Presseschau: Geschichte einer Bekehrung

Oratorium "Paulus" von Felix Mendelssohn-Bartholdy in St. Johannis

Schweinfurt, 23.11.2013. Bedenkt man, dass erst in den späten sechziger Jahren die Werke eines der bedeutendsten Komponisten seiner Zeit wieder Einzug in das Repertoire von Kirchenkonzerten hielt, mag man es für einen Glücksfall halten, dass das Oratorium Paulus von Felix Mendelssohn-Bartholdy in St. Johannis zur Aufführung gelangte.

Andrea Balzer hatte sich für eine Aufführung ohne Orgel entschieden, gleichwohl hinterließ das Werk in der gut gefüllten evangelischen Hauptkirche in Schweinfurt einen tiefen Eindruck. Die Kantorei St. Johannis, das Kammerorchester Pfaffenhofen, die Jungen Stimmen Schweinfurt und die Solisten Anna Haase, Juan Lopez und Sven Fürst trugen das große Werk bis zum majestätischen Lobpreisungs-Schlusschor.

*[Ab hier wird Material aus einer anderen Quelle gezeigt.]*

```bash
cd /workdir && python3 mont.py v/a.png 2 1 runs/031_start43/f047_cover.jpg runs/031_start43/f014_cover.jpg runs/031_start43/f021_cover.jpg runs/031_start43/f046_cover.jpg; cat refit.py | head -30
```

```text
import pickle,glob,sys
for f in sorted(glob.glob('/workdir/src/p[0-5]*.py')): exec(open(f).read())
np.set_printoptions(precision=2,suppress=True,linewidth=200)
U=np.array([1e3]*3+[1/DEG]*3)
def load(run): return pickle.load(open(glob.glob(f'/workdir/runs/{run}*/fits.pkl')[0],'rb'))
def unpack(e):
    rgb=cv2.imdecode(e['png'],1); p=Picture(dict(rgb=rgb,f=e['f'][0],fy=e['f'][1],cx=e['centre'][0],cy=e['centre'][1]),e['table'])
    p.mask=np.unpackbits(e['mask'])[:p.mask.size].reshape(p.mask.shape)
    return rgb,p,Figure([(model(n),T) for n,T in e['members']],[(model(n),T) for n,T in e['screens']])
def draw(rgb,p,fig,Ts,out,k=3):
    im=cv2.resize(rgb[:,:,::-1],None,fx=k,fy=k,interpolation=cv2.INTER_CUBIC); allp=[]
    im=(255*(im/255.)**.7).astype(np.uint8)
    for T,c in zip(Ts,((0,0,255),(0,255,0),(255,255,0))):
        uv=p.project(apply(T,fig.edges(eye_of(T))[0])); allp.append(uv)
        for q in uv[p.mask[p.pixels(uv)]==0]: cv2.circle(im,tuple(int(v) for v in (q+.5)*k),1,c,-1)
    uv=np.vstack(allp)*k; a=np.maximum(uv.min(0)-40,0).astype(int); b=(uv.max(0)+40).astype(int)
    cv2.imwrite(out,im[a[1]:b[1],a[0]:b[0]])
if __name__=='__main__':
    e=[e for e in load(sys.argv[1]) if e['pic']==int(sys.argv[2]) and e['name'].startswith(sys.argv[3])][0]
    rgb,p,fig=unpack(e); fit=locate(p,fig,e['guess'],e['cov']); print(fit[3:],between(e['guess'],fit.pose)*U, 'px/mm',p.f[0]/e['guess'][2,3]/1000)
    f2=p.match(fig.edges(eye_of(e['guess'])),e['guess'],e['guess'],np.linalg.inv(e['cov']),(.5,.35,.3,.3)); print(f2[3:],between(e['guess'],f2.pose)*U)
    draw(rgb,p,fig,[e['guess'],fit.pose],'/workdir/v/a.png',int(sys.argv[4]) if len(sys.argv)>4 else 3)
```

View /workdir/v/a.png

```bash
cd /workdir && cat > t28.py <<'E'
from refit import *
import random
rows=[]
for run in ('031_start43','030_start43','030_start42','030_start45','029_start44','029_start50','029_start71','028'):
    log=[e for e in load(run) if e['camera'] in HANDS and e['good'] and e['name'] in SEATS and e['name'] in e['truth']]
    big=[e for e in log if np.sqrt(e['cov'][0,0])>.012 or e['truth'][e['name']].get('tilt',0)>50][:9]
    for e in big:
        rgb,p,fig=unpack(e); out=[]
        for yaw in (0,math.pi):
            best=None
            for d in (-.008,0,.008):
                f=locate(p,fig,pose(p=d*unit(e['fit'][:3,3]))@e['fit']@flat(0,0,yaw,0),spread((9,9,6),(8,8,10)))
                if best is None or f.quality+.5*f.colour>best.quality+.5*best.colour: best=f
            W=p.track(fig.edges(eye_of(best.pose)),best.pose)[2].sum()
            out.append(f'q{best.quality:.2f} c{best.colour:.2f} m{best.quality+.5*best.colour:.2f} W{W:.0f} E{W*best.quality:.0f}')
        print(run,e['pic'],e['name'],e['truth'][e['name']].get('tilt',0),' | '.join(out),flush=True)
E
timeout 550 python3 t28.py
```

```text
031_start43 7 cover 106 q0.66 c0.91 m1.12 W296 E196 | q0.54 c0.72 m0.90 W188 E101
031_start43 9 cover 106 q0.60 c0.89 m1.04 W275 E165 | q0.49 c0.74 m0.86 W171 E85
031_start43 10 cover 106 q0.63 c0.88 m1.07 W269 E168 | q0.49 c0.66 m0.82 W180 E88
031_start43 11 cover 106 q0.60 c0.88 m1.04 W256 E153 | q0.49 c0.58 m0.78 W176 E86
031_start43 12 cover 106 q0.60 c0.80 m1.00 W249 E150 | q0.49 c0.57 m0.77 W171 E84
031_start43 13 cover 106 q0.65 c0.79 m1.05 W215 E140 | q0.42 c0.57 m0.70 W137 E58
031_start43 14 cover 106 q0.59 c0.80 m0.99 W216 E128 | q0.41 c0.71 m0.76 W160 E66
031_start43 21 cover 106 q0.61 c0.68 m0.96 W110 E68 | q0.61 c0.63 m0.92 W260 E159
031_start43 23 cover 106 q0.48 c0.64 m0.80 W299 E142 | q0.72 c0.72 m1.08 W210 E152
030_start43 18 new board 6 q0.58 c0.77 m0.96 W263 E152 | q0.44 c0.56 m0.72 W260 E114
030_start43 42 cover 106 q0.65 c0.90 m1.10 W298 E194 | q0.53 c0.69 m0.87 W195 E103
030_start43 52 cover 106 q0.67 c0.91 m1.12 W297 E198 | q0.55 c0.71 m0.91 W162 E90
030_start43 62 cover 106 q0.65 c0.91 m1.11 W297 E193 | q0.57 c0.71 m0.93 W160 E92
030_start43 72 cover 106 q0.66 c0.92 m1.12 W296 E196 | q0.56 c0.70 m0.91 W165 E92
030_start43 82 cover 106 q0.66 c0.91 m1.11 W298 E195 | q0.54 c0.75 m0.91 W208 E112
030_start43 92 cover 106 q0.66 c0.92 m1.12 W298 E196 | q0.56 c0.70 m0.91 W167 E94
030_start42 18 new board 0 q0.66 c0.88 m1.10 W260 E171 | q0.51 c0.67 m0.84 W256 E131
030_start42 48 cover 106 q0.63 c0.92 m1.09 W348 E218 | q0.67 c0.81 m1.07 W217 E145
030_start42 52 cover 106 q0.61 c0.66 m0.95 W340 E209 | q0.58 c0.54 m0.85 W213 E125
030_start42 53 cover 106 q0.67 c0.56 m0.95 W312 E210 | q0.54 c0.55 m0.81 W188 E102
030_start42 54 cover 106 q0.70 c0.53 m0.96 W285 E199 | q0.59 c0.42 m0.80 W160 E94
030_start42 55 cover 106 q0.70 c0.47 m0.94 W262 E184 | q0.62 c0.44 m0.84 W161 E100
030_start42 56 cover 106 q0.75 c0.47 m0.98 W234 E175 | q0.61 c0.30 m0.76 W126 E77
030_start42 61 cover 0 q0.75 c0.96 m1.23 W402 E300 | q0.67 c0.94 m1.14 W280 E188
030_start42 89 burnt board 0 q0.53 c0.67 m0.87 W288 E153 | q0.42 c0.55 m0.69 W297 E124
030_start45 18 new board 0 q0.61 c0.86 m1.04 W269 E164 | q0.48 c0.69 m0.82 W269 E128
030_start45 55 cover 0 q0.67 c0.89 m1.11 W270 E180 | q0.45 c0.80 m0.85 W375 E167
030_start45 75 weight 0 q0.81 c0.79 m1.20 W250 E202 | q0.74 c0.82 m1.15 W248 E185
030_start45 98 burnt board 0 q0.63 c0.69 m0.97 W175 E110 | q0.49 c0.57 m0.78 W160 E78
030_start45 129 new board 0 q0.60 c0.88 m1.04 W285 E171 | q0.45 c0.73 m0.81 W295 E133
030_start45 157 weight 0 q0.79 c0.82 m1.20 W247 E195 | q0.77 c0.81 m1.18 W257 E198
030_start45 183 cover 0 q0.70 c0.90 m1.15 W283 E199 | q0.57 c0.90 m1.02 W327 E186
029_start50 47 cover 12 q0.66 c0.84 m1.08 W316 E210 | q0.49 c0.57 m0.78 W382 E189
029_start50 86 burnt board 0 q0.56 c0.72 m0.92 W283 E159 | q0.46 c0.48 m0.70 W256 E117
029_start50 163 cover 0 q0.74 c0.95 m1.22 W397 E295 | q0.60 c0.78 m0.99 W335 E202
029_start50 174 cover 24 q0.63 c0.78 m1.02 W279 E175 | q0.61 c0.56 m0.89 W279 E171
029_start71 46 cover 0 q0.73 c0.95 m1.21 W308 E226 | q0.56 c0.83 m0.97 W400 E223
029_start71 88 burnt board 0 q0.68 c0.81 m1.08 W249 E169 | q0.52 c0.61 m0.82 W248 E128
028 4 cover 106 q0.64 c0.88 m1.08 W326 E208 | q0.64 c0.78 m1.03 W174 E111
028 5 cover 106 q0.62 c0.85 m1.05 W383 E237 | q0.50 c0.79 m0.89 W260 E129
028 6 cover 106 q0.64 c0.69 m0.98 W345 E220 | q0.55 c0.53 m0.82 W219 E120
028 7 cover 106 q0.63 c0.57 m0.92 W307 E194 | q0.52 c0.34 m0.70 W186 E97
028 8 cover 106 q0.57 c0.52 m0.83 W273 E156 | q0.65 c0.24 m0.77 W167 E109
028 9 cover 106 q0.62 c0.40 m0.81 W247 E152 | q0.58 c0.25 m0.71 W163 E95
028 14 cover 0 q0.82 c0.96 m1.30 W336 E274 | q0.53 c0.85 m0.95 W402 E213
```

Das Kammerorchester Pfaffenhofen, bereichert durch eine hervorragende Holzbläsergruppe und fanfarengleiche Blechbläser, überzeugte dieses Mal vor allem durch die tiefen Streicher.

Profund vorbereitet gefiel die Kantorei vor allem in den Turba-Chören. Die Stimme des Volkes im hasserfüllten „Steiniget ihn!“ und „Ist das nicht, der zu Jerusalem verstörte“ übernahm sie ebenso lebendig, wie sie mit viel Innerlichkeit die Choräle zu meditativen Haltepunkten machte. Mit einer archaischen Farbigkeit verschmolzen Kantorei und Orchester im Chor der Heiden „Seid uns gnädig, hohe Götter“, als Flötengirlanden das Thema zum Blühen brachten. Zum unumstrittenen Höhepunkt geriet jedoch das Damaskus-Erlebnis, die Szene, in der Saulus seine Bekehrung erfährt und damit die radikale Wendung seines Lebens einleitet. Den vierstimmigen Frauenchor hatte Andrea Balzer mit den Jungen Stimmen Schweinfurt besetzt, ein genialer Griff, denn diese strahlend klaren, in dem Fall fast überirdisch schönen Stimmen, hoben die Berufung des Saulus zum Verkünder des Christentums aus dem gesamten Werk heraus. Die an verschiedenen Stellen wiederkehrende Lichtsymbolik wurde hier in Klang verwandelt. [...]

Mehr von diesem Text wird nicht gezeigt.